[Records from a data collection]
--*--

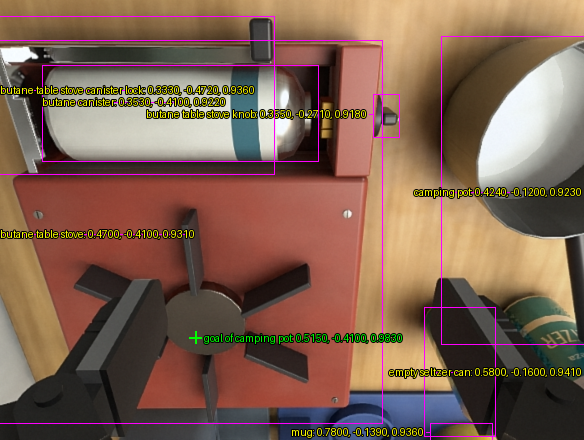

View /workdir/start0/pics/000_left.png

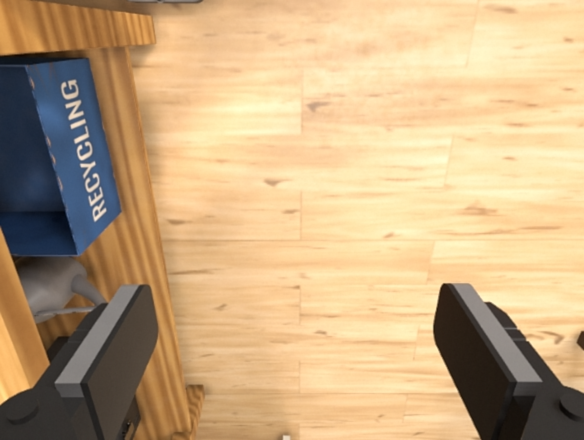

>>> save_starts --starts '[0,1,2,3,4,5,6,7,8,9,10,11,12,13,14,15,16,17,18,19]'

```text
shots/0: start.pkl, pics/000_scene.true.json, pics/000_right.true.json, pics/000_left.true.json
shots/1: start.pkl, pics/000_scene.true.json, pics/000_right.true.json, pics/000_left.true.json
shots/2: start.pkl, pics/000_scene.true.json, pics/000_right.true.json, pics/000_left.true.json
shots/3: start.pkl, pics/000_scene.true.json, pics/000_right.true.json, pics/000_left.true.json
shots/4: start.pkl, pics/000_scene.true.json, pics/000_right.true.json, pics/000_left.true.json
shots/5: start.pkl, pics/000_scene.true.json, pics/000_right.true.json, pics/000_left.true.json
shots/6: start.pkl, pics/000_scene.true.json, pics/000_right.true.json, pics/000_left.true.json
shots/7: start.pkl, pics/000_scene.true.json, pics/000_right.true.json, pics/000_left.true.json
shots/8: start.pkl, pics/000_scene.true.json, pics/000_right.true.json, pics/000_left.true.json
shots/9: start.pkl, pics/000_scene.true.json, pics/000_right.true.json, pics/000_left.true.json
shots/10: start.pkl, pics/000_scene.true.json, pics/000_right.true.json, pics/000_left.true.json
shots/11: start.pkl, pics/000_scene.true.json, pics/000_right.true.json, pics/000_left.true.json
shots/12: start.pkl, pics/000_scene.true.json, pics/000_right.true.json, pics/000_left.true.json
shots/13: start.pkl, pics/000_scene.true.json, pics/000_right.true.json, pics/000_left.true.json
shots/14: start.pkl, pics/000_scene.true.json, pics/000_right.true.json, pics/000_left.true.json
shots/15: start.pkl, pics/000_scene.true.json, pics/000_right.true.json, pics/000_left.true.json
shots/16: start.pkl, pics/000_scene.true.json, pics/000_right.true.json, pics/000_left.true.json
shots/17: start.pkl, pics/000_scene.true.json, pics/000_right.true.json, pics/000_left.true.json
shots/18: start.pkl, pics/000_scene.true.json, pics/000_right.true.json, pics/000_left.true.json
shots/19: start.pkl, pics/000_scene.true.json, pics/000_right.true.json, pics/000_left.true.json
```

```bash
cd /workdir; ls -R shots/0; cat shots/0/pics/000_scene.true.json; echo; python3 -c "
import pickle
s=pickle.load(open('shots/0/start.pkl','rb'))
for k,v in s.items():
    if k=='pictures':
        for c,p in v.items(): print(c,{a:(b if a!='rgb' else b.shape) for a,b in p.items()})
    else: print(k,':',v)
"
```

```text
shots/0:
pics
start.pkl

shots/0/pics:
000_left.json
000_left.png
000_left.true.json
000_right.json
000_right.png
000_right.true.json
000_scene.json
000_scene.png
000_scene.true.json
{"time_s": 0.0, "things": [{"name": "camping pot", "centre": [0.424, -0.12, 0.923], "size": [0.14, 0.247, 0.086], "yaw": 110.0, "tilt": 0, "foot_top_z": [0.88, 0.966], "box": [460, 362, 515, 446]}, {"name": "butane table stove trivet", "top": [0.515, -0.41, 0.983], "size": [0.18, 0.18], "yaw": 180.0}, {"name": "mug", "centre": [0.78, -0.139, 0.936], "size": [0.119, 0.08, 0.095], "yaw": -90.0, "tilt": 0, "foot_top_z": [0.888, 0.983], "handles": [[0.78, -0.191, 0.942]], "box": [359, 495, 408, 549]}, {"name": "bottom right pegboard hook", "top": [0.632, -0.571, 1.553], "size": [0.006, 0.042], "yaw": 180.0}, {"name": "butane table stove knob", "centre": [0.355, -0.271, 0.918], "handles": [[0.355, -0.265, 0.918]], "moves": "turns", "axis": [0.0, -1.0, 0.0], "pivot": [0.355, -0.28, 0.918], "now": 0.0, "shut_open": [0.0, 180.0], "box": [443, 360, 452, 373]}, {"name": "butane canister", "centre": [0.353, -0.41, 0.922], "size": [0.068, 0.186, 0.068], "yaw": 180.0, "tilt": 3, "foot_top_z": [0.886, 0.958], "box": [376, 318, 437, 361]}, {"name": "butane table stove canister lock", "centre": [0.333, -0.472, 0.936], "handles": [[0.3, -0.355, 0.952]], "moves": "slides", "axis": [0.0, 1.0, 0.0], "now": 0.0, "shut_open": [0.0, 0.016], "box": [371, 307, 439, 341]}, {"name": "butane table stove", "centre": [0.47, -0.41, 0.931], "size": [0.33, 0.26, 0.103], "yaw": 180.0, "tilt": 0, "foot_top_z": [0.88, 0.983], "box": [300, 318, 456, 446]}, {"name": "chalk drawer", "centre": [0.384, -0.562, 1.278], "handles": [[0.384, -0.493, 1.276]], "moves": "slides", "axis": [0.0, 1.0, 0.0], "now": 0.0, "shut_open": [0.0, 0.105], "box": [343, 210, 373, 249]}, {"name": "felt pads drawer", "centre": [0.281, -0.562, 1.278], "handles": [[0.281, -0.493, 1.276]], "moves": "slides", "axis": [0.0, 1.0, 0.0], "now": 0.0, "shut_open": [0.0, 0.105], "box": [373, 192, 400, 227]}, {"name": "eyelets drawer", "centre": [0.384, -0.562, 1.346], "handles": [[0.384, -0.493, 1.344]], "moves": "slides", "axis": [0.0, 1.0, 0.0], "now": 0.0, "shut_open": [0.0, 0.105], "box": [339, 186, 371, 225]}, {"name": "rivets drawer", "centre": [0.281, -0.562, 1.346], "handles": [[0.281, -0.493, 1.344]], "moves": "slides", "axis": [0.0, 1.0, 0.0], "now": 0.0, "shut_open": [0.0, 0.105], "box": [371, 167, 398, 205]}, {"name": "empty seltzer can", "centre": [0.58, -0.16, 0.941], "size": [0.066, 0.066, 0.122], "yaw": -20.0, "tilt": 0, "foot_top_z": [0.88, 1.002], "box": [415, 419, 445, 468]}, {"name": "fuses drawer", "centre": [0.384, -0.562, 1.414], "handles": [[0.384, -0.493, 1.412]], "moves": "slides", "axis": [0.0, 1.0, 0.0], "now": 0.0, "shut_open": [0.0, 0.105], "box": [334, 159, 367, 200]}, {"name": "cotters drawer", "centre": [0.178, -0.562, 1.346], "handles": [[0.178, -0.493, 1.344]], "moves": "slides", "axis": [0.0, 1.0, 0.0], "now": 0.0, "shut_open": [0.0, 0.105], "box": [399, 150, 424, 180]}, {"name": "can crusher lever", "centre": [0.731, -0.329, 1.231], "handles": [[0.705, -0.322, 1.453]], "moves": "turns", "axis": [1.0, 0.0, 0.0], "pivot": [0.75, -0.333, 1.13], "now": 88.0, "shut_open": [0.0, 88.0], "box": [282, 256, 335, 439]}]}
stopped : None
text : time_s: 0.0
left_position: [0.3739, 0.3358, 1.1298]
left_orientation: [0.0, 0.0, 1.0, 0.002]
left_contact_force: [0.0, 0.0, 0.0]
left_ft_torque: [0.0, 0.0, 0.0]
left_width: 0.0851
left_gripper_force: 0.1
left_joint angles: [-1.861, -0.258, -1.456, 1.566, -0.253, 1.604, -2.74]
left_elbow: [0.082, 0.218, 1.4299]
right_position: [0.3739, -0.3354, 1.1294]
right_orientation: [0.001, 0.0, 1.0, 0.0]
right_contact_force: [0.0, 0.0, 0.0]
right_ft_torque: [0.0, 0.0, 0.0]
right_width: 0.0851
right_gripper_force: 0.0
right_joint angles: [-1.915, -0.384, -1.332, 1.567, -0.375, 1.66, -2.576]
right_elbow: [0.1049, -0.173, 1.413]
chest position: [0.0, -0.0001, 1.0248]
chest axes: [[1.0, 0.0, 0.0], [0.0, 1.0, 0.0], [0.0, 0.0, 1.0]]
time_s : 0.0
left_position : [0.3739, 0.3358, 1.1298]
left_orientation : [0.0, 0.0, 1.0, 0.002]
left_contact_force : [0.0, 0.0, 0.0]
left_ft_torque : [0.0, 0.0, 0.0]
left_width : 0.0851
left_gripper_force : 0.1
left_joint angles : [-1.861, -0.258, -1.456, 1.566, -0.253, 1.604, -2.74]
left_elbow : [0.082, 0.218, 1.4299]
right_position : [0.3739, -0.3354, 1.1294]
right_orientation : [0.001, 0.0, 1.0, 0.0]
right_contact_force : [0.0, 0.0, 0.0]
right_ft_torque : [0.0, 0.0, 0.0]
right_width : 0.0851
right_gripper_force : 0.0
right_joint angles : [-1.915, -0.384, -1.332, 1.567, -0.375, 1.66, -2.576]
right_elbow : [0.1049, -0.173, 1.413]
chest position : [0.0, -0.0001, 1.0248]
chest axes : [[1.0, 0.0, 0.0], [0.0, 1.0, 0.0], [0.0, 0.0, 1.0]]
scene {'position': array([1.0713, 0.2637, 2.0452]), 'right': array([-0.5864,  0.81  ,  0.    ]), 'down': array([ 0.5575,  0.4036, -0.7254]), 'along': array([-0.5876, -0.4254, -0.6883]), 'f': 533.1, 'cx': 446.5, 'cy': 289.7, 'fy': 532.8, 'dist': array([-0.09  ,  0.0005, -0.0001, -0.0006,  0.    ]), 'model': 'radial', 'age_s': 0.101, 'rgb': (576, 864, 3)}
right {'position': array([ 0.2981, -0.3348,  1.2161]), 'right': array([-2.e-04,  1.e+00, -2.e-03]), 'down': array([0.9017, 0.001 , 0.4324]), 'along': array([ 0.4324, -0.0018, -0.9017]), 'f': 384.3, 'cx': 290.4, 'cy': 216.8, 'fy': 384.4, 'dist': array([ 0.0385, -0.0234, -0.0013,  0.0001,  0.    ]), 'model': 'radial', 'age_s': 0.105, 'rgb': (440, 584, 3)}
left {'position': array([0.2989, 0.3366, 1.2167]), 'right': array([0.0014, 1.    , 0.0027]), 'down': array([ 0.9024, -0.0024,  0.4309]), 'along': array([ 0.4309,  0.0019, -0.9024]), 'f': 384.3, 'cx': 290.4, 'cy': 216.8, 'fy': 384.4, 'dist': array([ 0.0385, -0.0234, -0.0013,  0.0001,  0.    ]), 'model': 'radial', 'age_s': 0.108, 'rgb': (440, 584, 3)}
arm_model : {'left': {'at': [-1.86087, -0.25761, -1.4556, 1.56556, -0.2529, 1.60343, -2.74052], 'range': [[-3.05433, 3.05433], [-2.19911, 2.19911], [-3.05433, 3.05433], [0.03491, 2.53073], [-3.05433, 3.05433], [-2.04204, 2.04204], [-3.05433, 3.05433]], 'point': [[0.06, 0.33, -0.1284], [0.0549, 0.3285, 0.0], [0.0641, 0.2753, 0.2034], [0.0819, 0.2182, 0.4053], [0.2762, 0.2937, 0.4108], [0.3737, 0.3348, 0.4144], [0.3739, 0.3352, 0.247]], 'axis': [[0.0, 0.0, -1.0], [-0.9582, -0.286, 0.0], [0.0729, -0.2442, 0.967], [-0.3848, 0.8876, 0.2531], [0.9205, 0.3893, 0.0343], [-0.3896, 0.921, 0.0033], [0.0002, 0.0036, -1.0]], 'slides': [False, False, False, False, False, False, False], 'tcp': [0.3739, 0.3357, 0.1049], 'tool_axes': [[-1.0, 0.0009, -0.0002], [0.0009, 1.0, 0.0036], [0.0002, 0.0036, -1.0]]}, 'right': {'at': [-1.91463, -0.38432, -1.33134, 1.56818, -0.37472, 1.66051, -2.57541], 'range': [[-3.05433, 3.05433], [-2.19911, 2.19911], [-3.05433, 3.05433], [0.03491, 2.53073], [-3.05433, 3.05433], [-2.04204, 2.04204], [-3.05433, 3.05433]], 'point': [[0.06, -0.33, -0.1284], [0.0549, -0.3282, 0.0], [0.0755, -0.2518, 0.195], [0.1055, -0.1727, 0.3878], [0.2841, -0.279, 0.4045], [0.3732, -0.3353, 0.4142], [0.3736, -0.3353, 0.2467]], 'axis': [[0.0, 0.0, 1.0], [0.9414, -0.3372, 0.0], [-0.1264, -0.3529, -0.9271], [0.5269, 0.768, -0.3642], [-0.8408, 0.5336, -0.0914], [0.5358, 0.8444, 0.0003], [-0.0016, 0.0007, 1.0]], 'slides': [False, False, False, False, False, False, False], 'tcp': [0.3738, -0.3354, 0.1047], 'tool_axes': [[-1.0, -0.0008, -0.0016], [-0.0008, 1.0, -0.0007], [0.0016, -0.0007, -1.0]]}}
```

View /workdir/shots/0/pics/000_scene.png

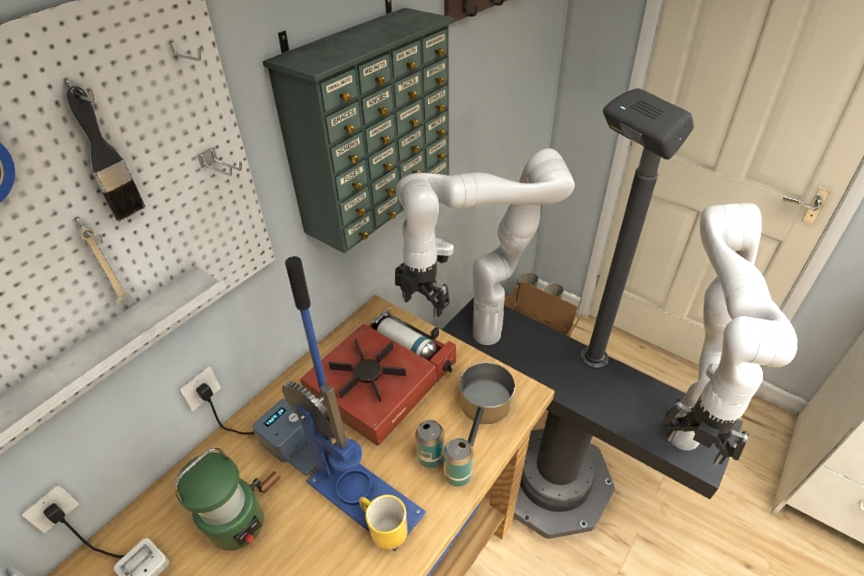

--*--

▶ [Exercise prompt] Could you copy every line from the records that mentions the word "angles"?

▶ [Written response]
left_joint angles: [-1.861, -0.258, -1.456, 1.566, -0.253, 1.604, -2.74]
right_joint angles: [-1.915, -0.384, -1.332, 1.567, -0.375, 1.66, -2.576]
left_joint angles : [-1.861, -0.258, -1.456, 1.566, -0.253, 1.604, -2.74]
right_joint angles : [-1.915, -0.384, -1.332, 1.567, -0.375, 1.66, -2.576]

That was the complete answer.